I’ve been enjoying the fediverse and mastodon as I’ve left Twitter for reasons. But one thing that I’ve been exceptionally interested in has been watching multiple newcomers attempt to build offerings on top of the activitypub protocol, then fail dramatically when they realize that while what they have built might be useful for some use cases that it runs into an incredibly hard wall of fediverse culture.

I’m not speaking hypothetically. In the dying days of 2022 I watched in real-time as this eager young fellow bounced onto the stage and said he had this new full-text thing he was about to launch, it would index all the instances your instance was federated with, and it was carefully built to penetrate various Mastodon blockages. And anyone who didn’t want to be scraped and indexed had to opt out. (He also claimed it was going to be available only to “genuine admins”.)

– Tim Bray Private and Public Mastodon

  • Tim Bray covered some items around full text search.
  • Mastinator - Some folks created an ActivityPub tool that could be very handy for testing ActivityPub implementations, but they left it running, and it was randomly following and reposting toots without consent.
  • lgbt.furry attempted to build a blocklist aggregator on top of the #fediblock hashtag without taking any efforts to understand the history of the hashtag or why and how it was created. Mostly they tried to erase the fact that it was created to actively combat anti-black racism in the fediverse.

Each of these examples are case studies in running into a market that does not want what you are selling (even when you are giving it away) and floundering. As far as I can see from these efforts each effort was lead by curious engineers who were excited about the fediverse and wanted to contribute to this new platform by building on top of it.
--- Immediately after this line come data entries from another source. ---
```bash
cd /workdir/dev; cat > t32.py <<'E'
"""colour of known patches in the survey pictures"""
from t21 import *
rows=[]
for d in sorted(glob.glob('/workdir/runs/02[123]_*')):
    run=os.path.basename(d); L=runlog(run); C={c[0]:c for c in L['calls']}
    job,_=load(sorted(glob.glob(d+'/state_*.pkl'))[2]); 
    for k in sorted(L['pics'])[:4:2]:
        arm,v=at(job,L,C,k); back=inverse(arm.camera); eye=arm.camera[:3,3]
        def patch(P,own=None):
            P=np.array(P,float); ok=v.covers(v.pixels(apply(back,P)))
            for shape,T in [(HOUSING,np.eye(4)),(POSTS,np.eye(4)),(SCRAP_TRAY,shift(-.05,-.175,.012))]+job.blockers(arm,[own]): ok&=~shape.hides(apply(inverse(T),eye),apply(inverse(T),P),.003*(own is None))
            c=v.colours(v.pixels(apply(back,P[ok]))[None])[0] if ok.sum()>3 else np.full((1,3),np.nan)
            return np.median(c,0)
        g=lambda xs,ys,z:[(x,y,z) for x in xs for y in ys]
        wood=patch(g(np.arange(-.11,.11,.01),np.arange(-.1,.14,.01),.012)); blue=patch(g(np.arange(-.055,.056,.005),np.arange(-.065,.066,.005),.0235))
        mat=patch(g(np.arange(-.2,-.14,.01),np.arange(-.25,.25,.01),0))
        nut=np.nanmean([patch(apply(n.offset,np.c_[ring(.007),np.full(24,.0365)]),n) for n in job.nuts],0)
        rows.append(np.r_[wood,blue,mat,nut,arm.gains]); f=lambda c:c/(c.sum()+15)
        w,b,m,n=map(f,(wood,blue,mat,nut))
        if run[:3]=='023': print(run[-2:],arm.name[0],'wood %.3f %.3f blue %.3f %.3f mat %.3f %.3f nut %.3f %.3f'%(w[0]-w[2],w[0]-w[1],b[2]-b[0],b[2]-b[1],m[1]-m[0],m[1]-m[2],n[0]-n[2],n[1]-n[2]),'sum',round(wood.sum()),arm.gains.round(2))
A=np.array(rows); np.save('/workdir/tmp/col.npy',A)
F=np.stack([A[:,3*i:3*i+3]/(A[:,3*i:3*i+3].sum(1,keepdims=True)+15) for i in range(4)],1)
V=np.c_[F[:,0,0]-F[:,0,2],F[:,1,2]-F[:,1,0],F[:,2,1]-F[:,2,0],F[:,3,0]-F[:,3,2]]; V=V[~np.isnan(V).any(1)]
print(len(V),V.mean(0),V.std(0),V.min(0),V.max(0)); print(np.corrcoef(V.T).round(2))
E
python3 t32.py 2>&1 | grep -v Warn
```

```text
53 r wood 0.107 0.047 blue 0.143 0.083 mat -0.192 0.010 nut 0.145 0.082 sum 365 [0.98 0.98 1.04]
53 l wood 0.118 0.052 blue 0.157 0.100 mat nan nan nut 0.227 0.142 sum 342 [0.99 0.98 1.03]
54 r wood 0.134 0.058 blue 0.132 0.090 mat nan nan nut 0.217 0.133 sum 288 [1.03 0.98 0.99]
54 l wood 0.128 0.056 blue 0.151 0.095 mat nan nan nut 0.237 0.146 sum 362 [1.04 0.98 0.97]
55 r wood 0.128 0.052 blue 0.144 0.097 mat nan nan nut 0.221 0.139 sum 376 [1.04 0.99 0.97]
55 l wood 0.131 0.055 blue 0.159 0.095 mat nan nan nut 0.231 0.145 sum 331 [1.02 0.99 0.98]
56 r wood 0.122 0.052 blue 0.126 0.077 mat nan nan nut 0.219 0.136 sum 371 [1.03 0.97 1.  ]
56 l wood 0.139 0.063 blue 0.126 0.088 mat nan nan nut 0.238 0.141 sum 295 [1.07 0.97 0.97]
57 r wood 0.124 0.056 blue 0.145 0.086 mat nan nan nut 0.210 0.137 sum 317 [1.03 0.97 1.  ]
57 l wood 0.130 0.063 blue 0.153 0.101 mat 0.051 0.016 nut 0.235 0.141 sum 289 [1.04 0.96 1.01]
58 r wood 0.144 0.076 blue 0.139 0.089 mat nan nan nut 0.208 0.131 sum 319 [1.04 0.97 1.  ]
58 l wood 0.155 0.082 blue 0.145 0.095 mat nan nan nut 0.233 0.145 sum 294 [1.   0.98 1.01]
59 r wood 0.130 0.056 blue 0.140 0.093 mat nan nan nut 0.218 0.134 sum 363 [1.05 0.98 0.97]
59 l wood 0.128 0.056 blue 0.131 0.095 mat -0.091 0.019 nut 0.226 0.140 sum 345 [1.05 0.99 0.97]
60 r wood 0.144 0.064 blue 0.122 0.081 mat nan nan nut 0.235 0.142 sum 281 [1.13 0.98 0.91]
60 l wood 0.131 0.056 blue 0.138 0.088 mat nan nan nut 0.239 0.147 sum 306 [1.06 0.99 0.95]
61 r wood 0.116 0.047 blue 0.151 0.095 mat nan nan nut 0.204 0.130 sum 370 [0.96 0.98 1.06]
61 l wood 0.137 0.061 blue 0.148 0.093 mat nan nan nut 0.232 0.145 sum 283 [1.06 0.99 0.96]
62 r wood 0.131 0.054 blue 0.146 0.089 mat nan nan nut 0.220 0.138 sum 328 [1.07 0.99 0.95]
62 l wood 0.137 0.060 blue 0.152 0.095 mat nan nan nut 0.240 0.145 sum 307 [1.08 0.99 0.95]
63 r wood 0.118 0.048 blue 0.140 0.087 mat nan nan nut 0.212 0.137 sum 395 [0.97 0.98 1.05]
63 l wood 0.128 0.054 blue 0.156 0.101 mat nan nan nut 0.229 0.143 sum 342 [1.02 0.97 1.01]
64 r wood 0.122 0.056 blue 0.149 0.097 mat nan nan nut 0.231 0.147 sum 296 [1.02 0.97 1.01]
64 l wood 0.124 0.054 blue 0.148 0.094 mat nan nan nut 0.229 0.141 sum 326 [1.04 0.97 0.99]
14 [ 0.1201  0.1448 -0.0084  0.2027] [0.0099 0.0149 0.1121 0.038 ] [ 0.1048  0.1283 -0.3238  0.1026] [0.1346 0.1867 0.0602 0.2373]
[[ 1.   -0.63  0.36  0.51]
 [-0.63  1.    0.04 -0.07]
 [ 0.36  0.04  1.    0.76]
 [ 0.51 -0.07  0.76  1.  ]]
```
I even think that each of these ideas has merit and value.

  • Not everyone wants full text search, but it might be valuable in some cases. Admins and the community at large objected to being default opt in added to a full text search of all the things.
  • End-to-end testing is a good thing :tm: but the community at large objected to having their posts reposted by a bot without any consent or clear opt out.
  • Good block list and defederation lists are going to be important to manage the scale that seems like it is coming for the fediverse if Twitter continues to implode.

But in each case, despite valid use cases the products (yes we’ll call them products even if they were free and open source) failed early and hard because the market was not remotely interested. And while the actual cost is probably a few weekends of time and some EC2 instances. But it is very easy to imagine this happening to a company with actual stakes.

Aside: This is also an interesting example of the dichotomy of user vs buyer that plagues enterprise software. Here the buyers weren’t CISOs with their security budget, but fediveres admins who can choose to defederate and promote the defederation of projects that violate community norms.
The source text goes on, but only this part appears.